Entrepreneurship. Finding the up side of a down economy

We are all acutely aware of the effects of the current economic climate and have felt them both in our personal lives, with reduced spending habits, and in our businesses where many have unfortunately not made it over the past few years. Does this mean that starting a business in this environment is a bad idea and can’t be done? Should we abandon entrepreneurship and all get day jobs? I think not. Robot Dwarf has existed for almost three years now and has seen tremendous growth in that time, having been started in a poor economic climate.

So why have we managed to make it thus far while others have not? Here are a couple of my thoughts on the matter (I don’t claim to have all the answers by any means):

Start small and work your way up

There is nothing wrong with starting off small. In fact, I recommend it – as that is was entrepreneurship is all about. Our business was started out of a single room in my house and just one full time staff member, with a hand full of cash. If you need more convincing check out this great start-up story of Innocent Drinks.

If it doesn’t work don’t give up

Not everything you do will succeed, but sometimes that is a good thing. Failure can work in your favour when you are able to learn something. The first two businesses I started did not succeed, but I learnt a lot. I realised that:

  • Timing is not important, its critical. Sometimes you can have the right ideas but just be a little too early (yes, the early bird doens’t always catch the worm). When your timing is out, it doesn’t always mean that you are too late…sometimes the market is just not ready for you. Deal with it and move onto the next opportunity.
  • Ideas are not everything. Your initial idea might be good but if you can’t execute it or if there is no market for it then you need to rethink it – learn the art of pivoting.
  • Listen to your customers. I’m not a fan of the old adage “The Customer is always right”, but I believe in listening to the customer. They will tell you if you’re on the right track and generally, if they are asking for your services, then you are on the right track. If not, then perhaps consider a different approach.

Stay focussed, don’t mess it up

Focus is vital, without it you will never succeed in a world where ideas are a dime a dozen. Stick to your core business, do the things that you are good at and be wary of trying to be the ‘specialist’ at everything. Specialist entrepreneurs are good at many things but not everything! Stick to what you are good at! I’m not saying that you shouldn’t try new things or move in new directions when something is not working (that’s a big part of entrepreneurship), but so many good businesses fail because they tried to ‘fix what aint broke’. Don’t fall into this trap.
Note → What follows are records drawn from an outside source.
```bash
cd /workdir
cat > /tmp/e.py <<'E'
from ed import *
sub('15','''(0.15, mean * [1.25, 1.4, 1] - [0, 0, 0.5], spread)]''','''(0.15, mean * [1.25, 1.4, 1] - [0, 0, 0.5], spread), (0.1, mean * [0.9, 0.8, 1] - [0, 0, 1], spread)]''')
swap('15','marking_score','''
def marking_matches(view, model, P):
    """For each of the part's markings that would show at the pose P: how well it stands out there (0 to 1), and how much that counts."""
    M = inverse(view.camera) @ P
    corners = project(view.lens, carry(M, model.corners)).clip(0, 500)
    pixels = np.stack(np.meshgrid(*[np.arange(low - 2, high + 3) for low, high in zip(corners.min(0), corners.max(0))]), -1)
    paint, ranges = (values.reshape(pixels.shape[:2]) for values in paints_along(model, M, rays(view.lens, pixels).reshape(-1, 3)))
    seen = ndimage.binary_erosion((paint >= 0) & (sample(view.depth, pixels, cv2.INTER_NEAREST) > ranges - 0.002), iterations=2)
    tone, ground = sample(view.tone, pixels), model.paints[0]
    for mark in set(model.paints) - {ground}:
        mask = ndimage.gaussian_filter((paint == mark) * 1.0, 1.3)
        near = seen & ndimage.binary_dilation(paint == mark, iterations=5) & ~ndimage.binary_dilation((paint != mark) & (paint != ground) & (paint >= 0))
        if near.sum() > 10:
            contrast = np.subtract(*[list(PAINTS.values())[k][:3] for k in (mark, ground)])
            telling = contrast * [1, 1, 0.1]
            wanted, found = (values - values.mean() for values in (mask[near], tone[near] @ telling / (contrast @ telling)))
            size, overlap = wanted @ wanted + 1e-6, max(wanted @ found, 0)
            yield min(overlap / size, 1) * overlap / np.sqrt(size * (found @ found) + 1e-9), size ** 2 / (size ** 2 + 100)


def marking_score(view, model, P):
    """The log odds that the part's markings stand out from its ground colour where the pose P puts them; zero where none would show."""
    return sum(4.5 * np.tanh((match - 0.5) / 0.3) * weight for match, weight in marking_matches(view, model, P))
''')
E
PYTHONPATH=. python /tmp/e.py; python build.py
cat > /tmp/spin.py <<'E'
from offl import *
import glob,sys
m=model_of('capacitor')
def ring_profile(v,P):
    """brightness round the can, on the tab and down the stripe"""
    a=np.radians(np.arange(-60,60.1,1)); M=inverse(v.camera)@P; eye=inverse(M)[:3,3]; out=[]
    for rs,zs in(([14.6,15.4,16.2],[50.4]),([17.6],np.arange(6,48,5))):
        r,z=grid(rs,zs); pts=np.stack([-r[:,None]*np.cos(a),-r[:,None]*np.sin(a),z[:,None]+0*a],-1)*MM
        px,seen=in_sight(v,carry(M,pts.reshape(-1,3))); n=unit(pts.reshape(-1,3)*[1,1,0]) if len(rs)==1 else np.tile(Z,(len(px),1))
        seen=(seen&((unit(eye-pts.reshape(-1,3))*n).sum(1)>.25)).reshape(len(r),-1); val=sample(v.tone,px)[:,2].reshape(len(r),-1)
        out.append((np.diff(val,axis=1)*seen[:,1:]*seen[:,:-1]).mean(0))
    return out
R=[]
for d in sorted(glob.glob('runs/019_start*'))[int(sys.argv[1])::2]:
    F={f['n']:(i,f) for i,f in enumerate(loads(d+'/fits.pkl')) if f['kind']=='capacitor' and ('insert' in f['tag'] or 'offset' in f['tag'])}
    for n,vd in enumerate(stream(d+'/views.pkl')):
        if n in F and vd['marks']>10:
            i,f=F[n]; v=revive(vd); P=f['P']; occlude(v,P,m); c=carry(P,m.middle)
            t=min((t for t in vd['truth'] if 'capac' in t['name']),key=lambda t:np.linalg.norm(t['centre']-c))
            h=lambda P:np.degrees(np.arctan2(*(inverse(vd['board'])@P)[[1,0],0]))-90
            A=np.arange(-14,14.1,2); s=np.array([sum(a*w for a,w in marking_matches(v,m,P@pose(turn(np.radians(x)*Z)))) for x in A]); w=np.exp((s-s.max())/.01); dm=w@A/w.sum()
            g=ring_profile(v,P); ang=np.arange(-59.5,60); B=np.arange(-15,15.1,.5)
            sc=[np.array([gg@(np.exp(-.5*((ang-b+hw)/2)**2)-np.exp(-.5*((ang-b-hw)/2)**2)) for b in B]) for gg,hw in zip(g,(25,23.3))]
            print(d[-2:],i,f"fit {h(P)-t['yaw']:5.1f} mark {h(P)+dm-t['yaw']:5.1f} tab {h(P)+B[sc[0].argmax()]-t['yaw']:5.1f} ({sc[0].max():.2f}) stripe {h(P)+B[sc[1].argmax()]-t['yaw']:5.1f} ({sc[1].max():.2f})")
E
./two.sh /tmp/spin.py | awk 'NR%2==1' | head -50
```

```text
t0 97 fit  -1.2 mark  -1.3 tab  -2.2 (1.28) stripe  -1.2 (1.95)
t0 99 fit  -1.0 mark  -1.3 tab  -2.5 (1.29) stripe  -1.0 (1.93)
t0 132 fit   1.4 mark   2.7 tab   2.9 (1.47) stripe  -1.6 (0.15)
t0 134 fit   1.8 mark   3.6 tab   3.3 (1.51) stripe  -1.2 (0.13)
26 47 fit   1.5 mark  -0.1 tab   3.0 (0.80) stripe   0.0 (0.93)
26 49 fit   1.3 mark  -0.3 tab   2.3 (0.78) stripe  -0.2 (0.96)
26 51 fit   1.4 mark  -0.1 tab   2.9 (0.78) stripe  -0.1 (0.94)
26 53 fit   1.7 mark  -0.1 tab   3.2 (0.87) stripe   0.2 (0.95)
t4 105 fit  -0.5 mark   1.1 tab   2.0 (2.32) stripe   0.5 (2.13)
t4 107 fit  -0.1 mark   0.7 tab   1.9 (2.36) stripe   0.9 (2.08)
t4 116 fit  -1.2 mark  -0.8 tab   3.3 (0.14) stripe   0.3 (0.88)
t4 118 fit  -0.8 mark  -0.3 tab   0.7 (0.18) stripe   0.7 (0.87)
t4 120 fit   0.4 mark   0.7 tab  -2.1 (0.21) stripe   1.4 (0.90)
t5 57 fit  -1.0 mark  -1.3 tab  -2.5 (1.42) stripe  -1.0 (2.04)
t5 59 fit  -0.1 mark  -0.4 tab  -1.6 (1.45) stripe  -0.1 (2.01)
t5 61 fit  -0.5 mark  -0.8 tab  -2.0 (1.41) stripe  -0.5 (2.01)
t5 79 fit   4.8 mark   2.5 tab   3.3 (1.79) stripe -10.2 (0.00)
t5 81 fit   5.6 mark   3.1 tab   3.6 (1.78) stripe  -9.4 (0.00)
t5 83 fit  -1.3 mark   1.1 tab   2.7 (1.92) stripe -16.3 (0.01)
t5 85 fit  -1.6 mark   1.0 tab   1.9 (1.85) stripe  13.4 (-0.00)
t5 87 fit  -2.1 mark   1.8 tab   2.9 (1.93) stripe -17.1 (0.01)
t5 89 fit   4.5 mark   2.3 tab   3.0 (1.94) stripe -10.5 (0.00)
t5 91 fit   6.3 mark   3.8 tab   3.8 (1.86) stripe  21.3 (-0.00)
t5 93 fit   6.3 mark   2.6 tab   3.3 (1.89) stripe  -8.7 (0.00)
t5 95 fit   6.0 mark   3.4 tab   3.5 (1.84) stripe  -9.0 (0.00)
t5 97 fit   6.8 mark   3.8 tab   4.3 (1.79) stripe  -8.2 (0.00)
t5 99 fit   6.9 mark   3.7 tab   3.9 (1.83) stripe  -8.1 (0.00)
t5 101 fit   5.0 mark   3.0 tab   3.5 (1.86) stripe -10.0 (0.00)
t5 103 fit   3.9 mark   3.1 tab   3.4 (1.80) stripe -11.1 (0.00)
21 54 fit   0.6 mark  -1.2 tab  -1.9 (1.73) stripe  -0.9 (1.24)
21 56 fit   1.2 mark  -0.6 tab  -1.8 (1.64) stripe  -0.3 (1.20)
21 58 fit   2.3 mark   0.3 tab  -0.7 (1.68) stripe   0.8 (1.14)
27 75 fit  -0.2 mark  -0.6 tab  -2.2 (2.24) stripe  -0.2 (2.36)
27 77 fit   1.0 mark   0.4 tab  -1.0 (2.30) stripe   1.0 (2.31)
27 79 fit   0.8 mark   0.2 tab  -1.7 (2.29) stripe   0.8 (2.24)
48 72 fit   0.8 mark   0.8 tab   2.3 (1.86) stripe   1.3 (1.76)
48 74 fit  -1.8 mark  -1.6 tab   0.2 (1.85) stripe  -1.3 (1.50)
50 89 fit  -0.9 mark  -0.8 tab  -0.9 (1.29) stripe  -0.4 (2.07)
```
Work hard until you grow up

There really is no substitute for hard work! Success (whatever that means to you) doesn’t just happen – it is the product of hard work. It comes from pushing through the tough times, working late and getting up early. If you are running a start-up and you’re not working at least a 14 hour day for the first couple months then you aren’t hungry enough! You have to make your business work, commit to your idea, believe in it and then put the effort in.

Share your thoughts

6 responses to “Entrepreneurship. Finding the up side of a down economy”

  1. Really great post John, I think its a very grounding introduction to the world of entrepreneurship. Just the mention that you struggled through two businesses which didn’t make it, but kept up the hard work highlights what it takes to make a business work. Looking forward to your next article!

    • Thanks Jasond, I don’t think this post is anything new, but as you say, it’s just a couple lessons I have learnt from my own experience and perhaps worth sharing for others to learn from.

  2. Well said John, I can relate as I have been through every step, including the failure and the long hours. Building a business takes dedication, passion…and a thick skin at times 🙂

    • Hi Sue, absolutely! Instant success is the exception and not the rule…hard work and commitmment will always take you so much further!